Aucun souffle ne jouait dans le toit de planches amassées qui ne laissait pas paraître la luminosité du soleil. Kelya se redressa d’un bond, de peur qu’une nouvelle pierre ne vienne la frapper. Son corps cria grâce et la douleur la fit se recoucher de force.

— Tu es réveillé.

Une dame courbée, aux bras maigres comme des piquets, s’approcha d’elle. Son unique œil l’observait.

— Bois.

Un bol d’eau lui fut fourré entre les mains et Kelya obéit. La mine revêche de la femme ne laissait pas place à la moindre protestation. Le liquide frais coula dans sa gorge.

— Quel âge as-tu ?

— Neuf… étés. Pourquoi vous portez un bandeau ?

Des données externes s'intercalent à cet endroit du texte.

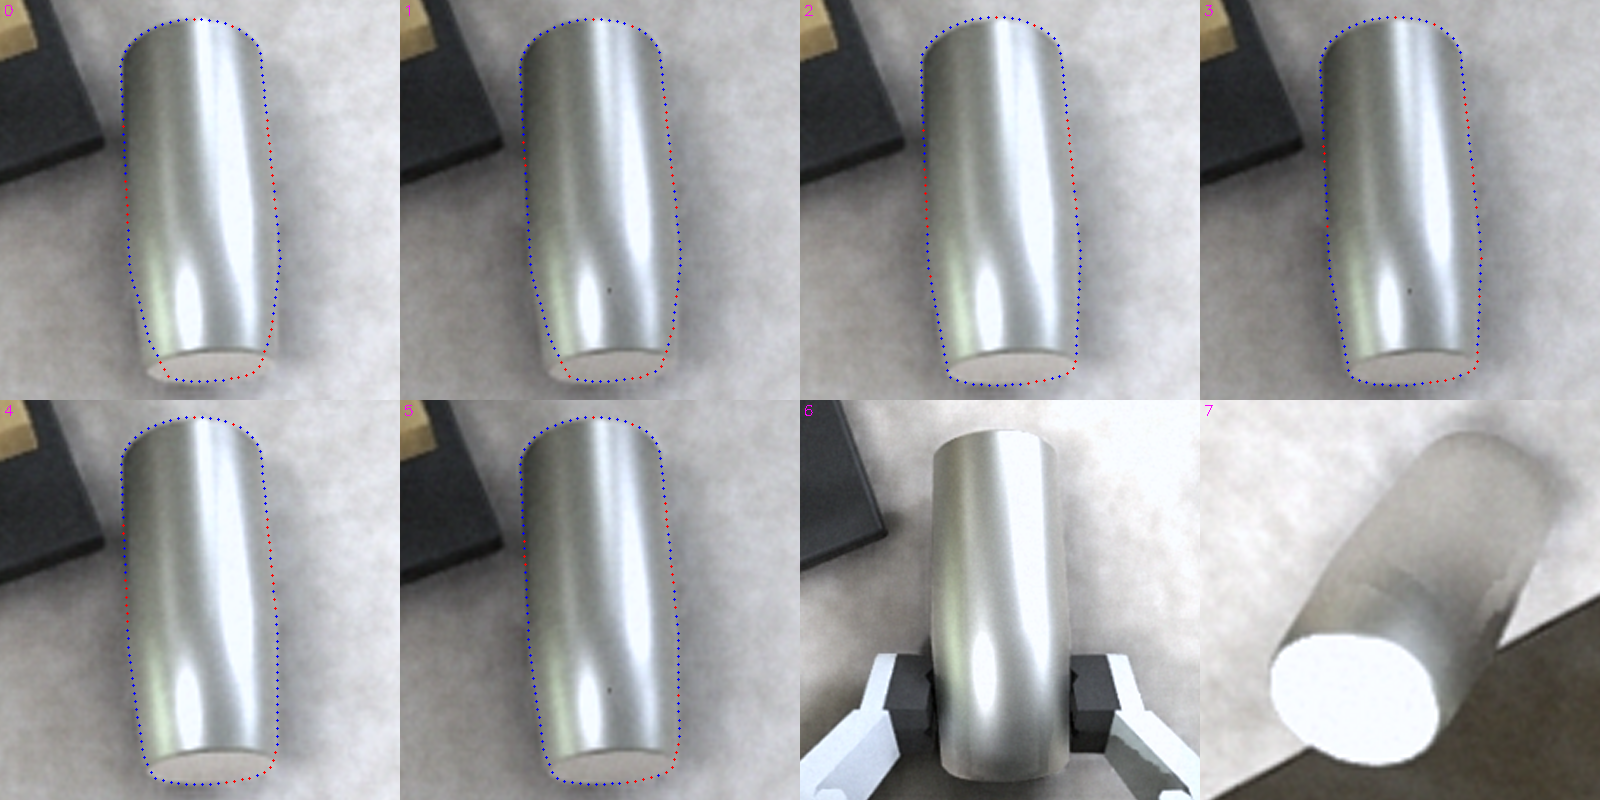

La femme soupira et l’ôta brusquement. Kelya eut un mouvement de recul : l’œil avait été crevé. Il ne restait qu’une horrible cicatrice qui donnait au visage de la femme une vision d’horreur.

—Pour ce genre de réaction. Je m’appelle Saena. Bois encore.

Kelya obéit tandis que Saena remettait en place son bandeau, au grand soulagement de Kelya qui trouvait vraiment difficile cette vue à supporter.

—Moi c’est Kelya… ou le démon.

—Tu n’es pas plus démon que moi.

—J’ai les yeux dorés.

—J’en avais un aussi.

Silence. Tout ce que cela impliquait monta au cerveau de Kelya.

—Qui…

—Moi. C’était le prix à payer pour vivre en paix.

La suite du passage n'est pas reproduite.